The most frequently reported adverse drug events are related to the gastrointestinal tract, nervous, respiratory and musculoskeletal system organ classes.
Coupled with uncertain clinical, humanistic and economic outcomes, a decision to pursue off-label prescription may be sub-optimal in many clinical scenarios.
An evaluation of 150 million off-label prescriptions revealed that 73 per cent of off-label drug use was without strong scientific evidence. Patients may be exposed to the risk of toxicities without any meaningful clinical benefit.
The annual expenditure on off-label drug use is sizeable, especially in areas like oncology where there are many new and expensive cancer treatments. In an analysis of the 10 most commonly used cancer drugs, 30 per cent of use was off-label, accounting for US$4.5 billion (S$6.3 billion) in the United States in 2010, and this figure is expected to grow. Many countries do not subsidise or reimburse off-label uses given the uncertainty over the clinical benefit.
In selected cases, off-label use of well-established drugs that have been on the market for a long time and for which there is some evidence supporting their safety and clinical effectiveness may be appropriate.
In the setting of palliative care, delirium and dyspnea were the most common indications for off-label use. Central nervous system drugs (for example, haloperidol, chlorpromazine), steroids (dexamethasone), and autonomic drugs (glycopyrrolate) were the most commonly prescribed off-label medications. In paediatric oncology, a combination of ifosfamide and etoposide for Ewing's sarcoma for primitive neuroectodermal tumour of the bone and paediatric cancers is standard of care.

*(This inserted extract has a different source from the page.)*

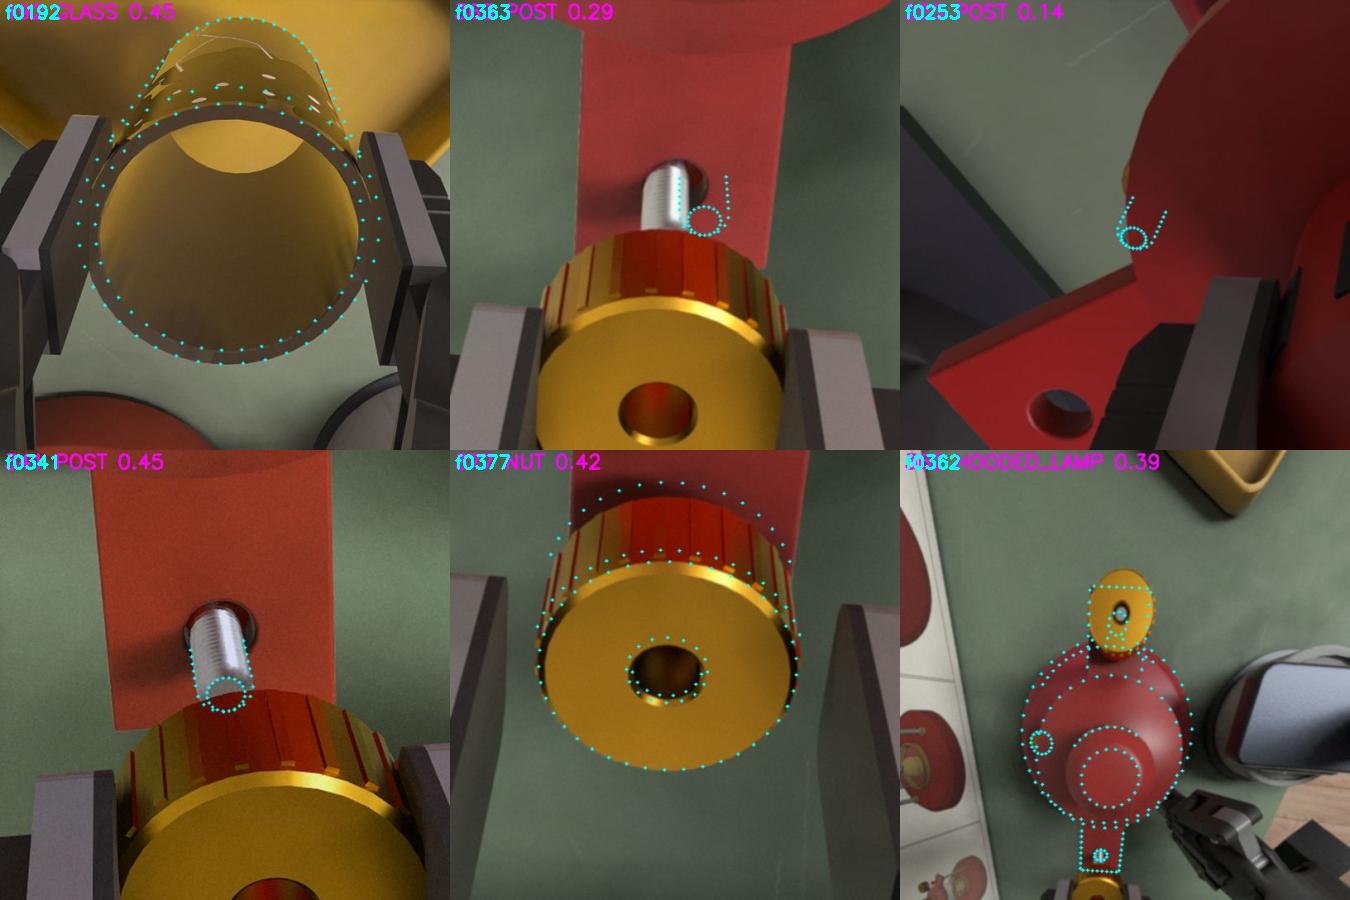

Apart from these cases, prescribers are increasingly put under considerable ethical and professional pressures and responsibilities to warrant appropriate and safe medication use, while ensuring availability of treatment options for patients who have exhausted all approved treatment options. It would not be practical or feasible to do clinical trials for every intended drug use and obtain regulatory approvals for it.
Consideration for safer use
More should be done to ensure the safety of patients. Off-label drug use should be monitored, and the effectiveness and outcomes documented. Electronic medical records should capture off-label prescribing data to monitor prescribing patterns and safety.
Pharmaceutical companies should, as part of the signal detection process, play a key role in evaluating off-label indications by searching for patterns of use and safety concerns. Where possible, off-label drug safety information should be incorporated into the organisation's risk evaluation and mitigation plan, as well as risk management plan.
The off-label use of a drug should be an informed decision made between a patient and his physician bearing in mind issues such as effectiveness, quality of scientific evidence, safety and side effects, as well as cost and financing matters.
In conclusion, healthcare professionals should provide more information for patients on the benefits or risks of off-label drug use. The need for patient involvement in the decision-making process, consideration for clinical guidance and educational strategies at institution level to facilitate judicious practice in off-label drug use are positive steps to deliver safer drug use.
- Associate Professor Lita Chew Sui Tjien is Head of the Pharmacy Department at the National Cancer Centre Singapore. She holds concurrent positions as Associate Professor at the Department of Pharmacy, National University of Singapore, Group Director (Allied Health) at SingHealth and Adviser at the Chief Pharmacist's Office, MOH.